Spending all my life in my room, as I do and have done, seems to be a pretty decent reason for being depressed, especially as I did rather well at school, and kinda feel like I've been royally fucked over. What's weird is, I seem to swing between being absolutely content, not really caring about the fact that my life is nothing at all, believing this would be the case, essentially, no matter what I do or could have done; and being intensely depressed, contemplating suicide and all that lovely stuff.

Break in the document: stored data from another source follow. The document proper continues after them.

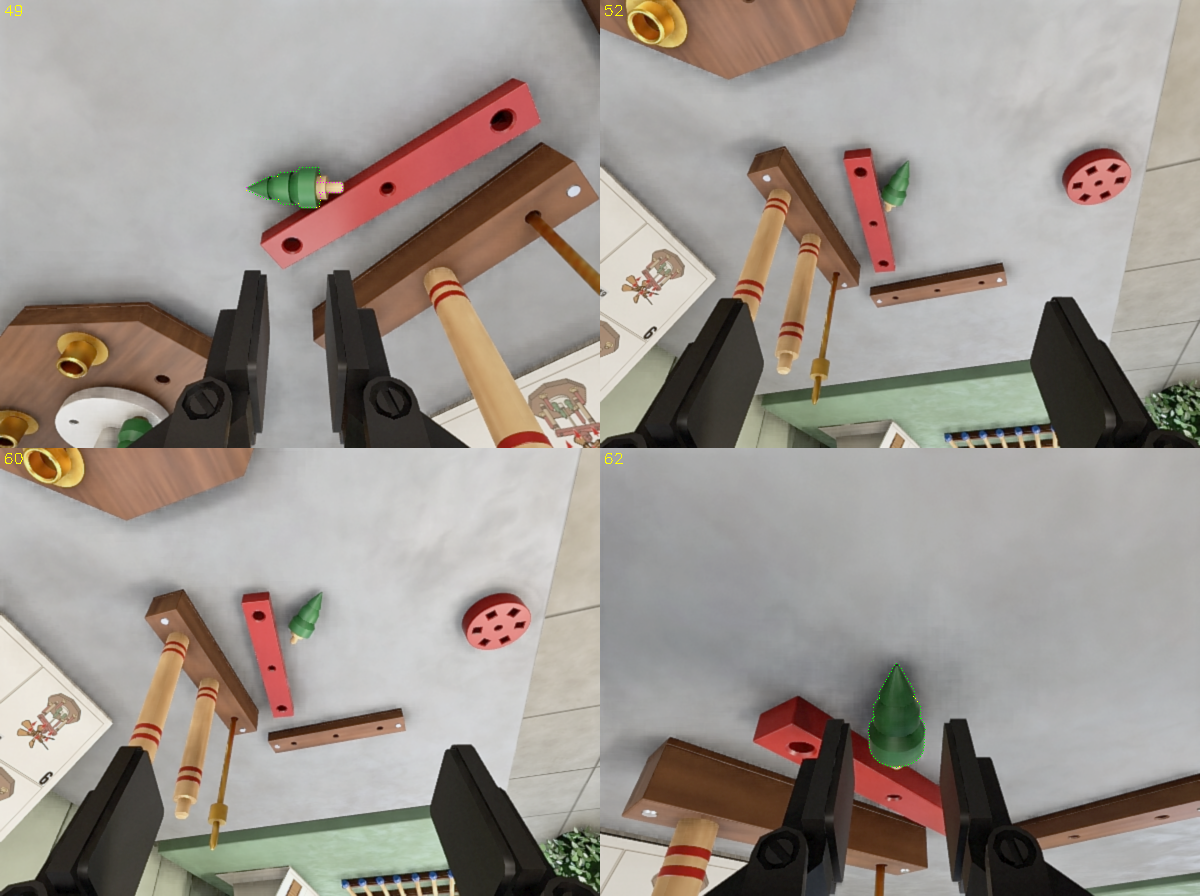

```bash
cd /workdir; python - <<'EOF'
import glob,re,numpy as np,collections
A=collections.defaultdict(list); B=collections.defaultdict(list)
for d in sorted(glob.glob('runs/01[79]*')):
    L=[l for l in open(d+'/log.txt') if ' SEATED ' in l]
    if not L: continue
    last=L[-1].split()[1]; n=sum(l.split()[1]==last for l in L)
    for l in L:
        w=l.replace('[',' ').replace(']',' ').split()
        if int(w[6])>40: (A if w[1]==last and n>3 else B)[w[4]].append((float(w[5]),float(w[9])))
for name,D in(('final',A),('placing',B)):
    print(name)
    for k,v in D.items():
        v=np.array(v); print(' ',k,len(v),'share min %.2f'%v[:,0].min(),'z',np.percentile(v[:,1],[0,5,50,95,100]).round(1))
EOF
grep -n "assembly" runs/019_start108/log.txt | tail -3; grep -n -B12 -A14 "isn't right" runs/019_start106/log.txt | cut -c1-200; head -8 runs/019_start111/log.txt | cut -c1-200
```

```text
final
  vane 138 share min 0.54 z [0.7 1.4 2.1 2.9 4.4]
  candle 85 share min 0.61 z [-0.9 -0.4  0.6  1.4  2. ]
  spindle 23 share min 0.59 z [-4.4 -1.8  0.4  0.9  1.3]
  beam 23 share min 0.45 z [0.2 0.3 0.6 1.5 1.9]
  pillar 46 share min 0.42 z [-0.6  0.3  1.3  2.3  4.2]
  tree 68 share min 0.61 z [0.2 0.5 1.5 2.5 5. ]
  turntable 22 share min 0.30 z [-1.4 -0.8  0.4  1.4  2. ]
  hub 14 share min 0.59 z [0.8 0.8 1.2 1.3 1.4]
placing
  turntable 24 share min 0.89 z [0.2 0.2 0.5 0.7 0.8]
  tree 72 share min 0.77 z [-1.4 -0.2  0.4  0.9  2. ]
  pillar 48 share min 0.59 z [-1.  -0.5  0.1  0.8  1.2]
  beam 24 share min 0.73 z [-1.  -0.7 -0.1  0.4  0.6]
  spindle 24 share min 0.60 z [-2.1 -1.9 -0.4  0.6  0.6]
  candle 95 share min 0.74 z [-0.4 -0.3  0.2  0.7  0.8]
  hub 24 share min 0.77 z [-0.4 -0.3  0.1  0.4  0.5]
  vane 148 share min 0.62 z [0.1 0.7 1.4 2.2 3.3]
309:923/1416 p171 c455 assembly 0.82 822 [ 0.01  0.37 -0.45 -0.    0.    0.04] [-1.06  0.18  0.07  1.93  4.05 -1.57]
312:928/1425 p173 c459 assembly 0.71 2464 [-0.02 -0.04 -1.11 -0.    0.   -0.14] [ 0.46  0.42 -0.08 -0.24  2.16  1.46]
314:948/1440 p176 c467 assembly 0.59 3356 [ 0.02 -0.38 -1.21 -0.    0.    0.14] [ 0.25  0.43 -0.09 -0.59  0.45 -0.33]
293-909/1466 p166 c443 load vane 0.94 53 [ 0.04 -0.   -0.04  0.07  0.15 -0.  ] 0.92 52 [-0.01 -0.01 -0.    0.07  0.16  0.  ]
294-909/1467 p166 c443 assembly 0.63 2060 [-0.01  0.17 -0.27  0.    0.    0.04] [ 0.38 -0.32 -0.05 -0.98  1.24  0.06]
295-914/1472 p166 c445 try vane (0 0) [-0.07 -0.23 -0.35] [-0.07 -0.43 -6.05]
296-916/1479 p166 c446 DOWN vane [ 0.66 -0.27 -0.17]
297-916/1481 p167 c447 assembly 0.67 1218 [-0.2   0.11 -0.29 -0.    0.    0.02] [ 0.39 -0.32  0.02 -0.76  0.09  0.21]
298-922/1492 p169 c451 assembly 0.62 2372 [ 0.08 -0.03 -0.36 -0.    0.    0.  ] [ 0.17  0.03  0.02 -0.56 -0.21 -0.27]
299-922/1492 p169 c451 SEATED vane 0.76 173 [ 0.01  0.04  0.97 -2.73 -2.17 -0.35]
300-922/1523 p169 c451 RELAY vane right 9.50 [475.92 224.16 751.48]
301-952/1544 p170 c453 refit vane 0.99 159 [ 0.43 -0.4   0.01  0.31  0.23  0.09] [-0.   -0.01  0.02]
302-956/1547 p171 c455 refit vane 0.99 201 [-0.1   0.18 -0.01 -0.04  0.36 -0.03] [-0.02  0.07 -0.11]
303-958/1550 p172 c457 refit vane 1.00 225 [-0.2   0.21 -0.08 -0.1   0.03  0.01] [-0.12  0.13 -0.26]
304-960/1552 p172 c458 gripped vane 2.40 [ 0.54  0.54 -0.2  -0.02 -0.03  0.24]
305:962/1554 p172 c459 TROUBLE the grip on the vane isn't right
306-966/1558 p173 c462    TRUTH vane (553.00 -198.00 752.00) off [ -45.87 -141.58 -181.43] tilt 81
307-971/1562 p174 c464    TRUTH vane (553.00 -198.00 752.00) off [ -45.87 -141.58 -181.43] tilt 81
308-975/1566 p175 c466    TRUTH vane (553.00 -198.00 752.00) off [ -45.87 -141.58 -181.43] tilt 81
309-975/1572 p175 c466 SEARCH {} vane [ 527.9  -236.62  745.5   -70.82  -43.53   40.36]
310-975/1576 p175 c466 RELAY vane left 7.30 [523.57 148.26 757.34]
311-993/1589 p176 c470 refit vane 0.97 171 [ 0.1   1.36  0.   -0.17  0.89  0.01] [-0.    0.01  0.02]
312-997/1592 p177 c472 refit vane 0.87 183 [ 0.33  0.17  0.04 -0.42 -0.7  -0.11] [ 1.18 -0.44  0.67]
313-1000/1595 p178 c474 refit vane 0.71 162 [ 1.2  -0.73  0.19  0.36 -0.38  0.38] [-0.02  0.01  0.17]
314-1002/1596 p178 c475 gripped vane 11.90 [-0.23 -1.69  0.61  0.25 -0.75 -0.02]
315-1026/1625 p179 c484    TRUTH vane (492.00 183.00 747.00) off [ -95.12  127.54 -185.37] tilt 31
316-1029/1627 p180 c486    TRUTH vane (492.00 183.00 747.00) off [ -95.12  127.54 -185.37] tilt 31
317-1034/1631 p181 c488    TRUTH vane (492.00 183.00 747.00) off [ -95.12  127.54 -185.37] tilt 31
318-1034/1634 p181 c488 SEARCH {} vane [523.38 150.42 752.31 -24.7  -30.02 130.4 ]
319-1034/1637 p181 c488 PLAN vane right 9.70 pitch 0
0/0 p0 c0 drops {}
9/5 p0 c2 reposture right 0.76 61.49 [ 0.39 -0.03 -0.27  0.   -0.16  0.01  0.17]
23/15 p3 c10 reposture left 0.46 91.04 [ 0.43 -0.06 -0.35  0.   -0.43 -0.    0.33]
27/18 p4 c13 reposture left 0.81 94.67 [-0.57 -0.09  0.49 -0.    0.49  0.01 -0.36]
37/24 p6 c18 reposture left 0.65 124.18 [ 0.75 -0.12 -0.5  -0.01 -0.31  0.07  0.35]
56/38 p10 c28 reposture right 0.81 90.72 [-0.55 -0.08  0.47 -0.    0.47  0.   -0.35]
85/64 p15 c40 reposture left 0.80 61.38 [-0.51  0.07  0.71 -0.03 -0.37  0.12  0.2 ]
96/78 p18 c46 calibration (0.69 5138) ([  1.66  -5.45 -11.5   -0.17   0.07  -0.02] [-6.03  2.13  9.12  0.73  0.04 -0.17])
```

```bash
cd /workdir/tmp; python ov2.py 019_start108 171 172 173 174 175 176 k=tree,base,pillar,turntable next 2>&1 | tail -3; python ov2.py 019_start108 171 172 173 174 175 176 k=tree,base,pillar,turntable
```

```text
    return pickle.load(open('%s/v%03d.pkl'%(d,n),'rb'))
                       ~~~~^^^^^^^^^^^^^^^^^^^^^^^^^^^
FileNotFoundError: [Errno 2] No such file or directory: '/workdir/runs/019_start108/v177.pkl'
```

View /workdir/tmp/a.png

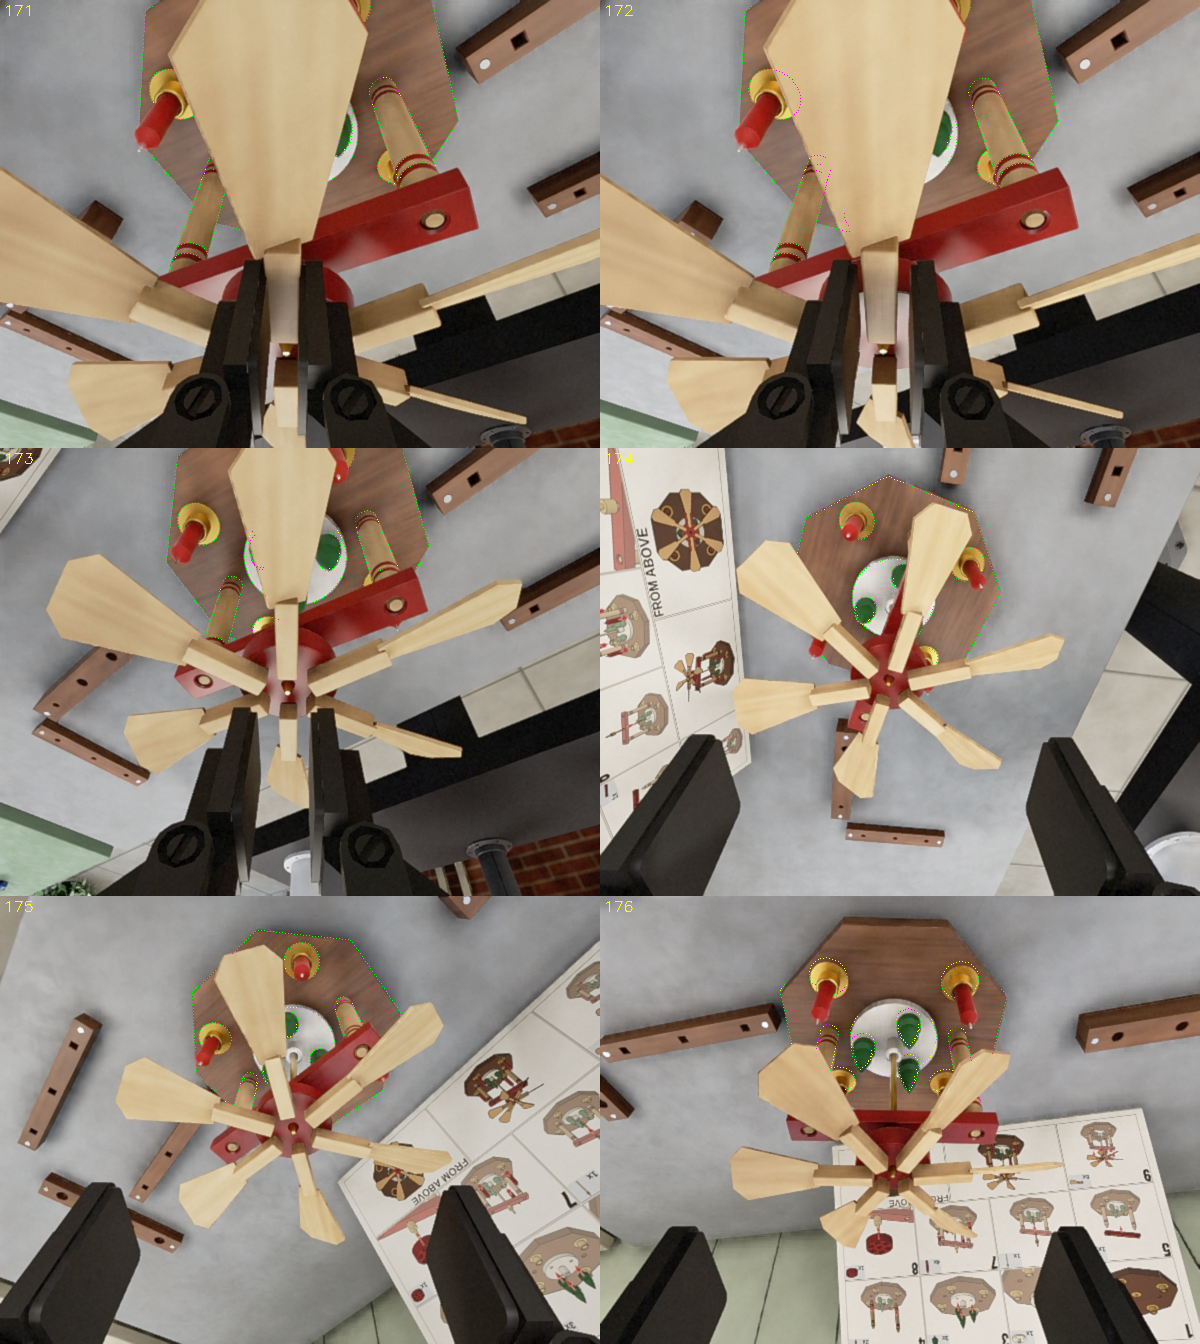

What makes it worse is that what few treatments there are all seem to be inherently flawed. I've talked to a psychiatric nurse, who absolutely fucking pissed me off with her pointless and pathetic word-games. I've talked to a psychiatrist who seemed pretty much solely interested in finding out what set of symptoms I displayed so that he could reference which drugs to administer, which was similarly unimpressive. The GPs are generally all vaguely weird and useless (I've encountered maybe two good GPs in my life - the one that actually managed to figure out this Coeliacs thing, and, possibly, one I've only recently met, who seems like a genuinely nice guy.)
I met a psychotherapist who I really liked, and seemed to actually understand some stuff about what I was going through, but it wasn't covered by the NHS, and the cost, having a family with an erratic income, wasn't feasible. Yay.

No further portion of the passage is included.